A União ainda possui ações de classe especial, denominadas golden share, que permitem intervir em algumas decisões da empresa.

A União tem a possibilidade de opinar em questões estratégicas, afetas à soberania nacional.
A União tem a possibilidade de opinar em questões estratégicas, afetas à soberania nacional. (Ricardo Teles/Vale)

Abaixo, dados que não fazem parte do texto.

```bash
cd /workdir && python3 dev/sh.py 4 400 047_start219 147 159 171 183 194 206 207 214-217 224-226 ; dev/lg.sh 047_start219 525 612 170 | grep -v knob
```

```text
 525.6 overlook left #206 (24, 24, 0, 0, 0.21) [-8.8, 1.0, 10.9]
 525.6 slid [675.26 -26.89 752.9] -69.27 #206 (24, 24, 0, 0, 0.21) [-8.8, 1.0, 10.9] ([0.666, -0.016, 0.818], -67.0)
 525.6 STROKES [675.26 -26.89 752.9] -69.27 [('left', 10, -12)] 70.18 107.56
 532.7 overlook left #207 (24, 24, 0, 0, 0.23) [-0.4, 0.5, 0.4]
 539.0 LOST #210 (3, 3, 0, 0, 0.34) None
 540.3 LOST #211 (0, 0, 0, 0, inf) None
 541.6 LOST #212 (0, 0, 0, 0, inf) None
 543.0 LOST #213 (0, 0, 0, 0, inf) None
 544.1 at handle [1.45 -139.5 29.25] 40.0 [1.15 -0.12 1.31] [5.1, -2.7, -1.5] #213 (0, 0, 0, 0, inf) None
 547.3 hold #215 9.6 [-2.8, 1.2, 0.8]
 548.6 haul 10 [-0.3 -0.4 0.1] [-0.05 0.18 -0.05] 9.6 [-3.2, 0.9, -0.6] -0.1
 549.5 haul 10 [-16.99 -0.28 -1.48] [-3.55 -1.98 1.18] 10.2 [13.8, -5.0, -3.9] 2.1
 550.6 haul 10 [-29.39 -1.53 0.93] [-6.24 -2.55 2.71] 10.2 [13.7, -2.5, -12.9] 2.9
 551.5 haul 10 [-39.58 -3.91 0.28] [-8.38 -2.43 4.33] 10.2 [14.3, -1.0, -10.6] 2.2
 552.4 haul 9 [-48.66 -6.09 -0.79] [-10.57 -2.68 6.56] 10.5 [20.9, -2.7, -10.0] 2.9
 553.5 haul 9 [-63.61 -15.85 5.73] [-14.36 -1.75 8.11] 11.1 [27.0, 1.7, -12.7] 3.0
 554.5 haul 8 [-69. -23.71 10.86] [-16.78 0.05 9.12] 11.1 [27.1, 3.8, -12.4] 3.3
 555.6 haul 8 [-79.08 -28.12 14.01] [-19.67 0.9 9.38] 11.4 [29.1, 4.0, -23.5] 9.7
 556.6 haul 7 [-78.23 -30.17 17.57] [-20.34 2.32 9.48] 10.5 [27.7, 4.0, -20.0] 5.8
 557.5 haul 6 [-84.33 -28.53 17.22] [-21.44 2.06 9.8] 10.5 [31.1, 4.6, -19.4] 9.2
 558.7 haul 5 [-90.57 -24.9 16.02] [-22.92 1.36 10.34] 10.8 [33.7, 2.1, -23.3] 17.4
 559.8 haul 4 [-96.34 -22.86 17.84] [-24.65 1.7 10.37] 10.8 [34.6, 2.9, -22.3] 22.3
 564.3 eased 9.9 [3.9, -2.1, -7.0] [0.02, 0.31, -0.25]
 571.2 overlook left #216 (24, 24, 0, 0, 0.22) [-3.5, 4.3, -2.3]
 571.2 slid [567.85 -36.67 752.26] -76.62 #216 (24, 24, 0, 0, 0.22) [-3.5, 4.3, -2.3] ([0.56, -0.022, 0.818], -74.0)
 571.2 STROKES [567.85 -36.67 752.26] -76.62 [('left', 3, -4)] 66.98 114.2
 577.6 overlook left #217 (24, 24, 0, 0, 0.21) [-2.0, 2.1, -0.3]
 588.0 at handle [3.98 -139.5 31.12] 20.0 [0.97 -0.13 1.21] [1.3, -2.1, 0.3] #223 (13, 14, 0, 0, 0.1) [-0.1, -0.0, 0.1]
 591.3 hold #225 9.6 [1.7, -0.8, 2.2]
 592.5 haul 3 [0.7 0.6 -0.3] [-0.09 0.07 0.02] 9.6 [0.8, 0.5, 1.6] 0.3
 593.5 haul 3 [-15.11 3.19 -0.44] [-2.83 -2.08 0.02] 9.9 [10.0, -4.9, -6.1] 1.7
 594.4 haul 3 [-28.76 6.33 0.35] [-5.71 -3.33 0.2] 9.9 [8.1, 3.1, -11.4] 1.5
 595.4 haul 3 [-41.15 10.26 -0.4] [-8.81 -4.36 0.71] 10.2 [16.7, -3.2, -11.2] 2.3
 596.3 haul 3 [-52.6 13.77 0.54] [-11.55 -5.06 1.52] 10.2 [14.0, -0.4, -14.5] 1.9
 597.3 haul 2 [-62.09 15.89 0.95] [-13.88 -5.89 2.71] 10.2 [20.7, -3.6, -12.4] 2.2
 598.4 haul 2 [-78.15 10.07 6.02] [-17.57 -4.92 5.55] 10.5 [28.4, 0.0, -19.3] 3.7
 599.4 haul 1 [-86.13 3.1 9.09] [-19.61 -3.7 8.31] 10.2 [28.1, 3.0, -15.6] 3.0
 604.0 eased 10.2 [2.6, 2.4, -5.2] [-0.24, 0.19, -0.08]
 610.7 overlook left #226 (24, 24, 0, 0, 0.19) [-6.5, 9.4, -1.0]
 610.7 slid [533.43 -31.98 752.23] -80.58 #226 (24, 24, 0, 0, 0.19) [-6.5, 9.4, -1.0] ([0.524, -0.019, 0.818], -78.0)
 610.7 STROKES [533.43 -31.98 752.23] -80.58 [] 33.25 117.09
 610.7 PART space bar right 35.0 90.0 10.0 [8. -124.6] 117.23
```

Por Luis André de Araújo Vasconcelos*

Ao participar de audiência pública no município de Contagem, na Região Metropolitana de Belo Horizonte, me deparei com um debate no qual dois grupos com ideologias totalmente distintas utilizaram a Vale para marcar as suas posições. A pauta da audiência era a realização de um processo de licitação para a contratação de parceria público privada visando à construção e à operação de escolas de tempo integral no município, o que gerou um amplo debate sobre a participação privada em serviços de caráter social. De um lado, os representantes do Sindicato dos Trabalhadores da Educação de Contagem trouxeram à discussão o desastre de Brumadinho como argumento para demonstrar a ineficiência da iniciativa privada, inclusive no desenvolvimento de atividades econômicas. De outro, o Movimento Brasil Livre, defendendo a ampliação da privatização, inclusive de políticas sociais, contra-argumentou que a ineficiência da Vale decorre justamente do fato da empresa ser pública em razão da ampla participação da União na sua gestão.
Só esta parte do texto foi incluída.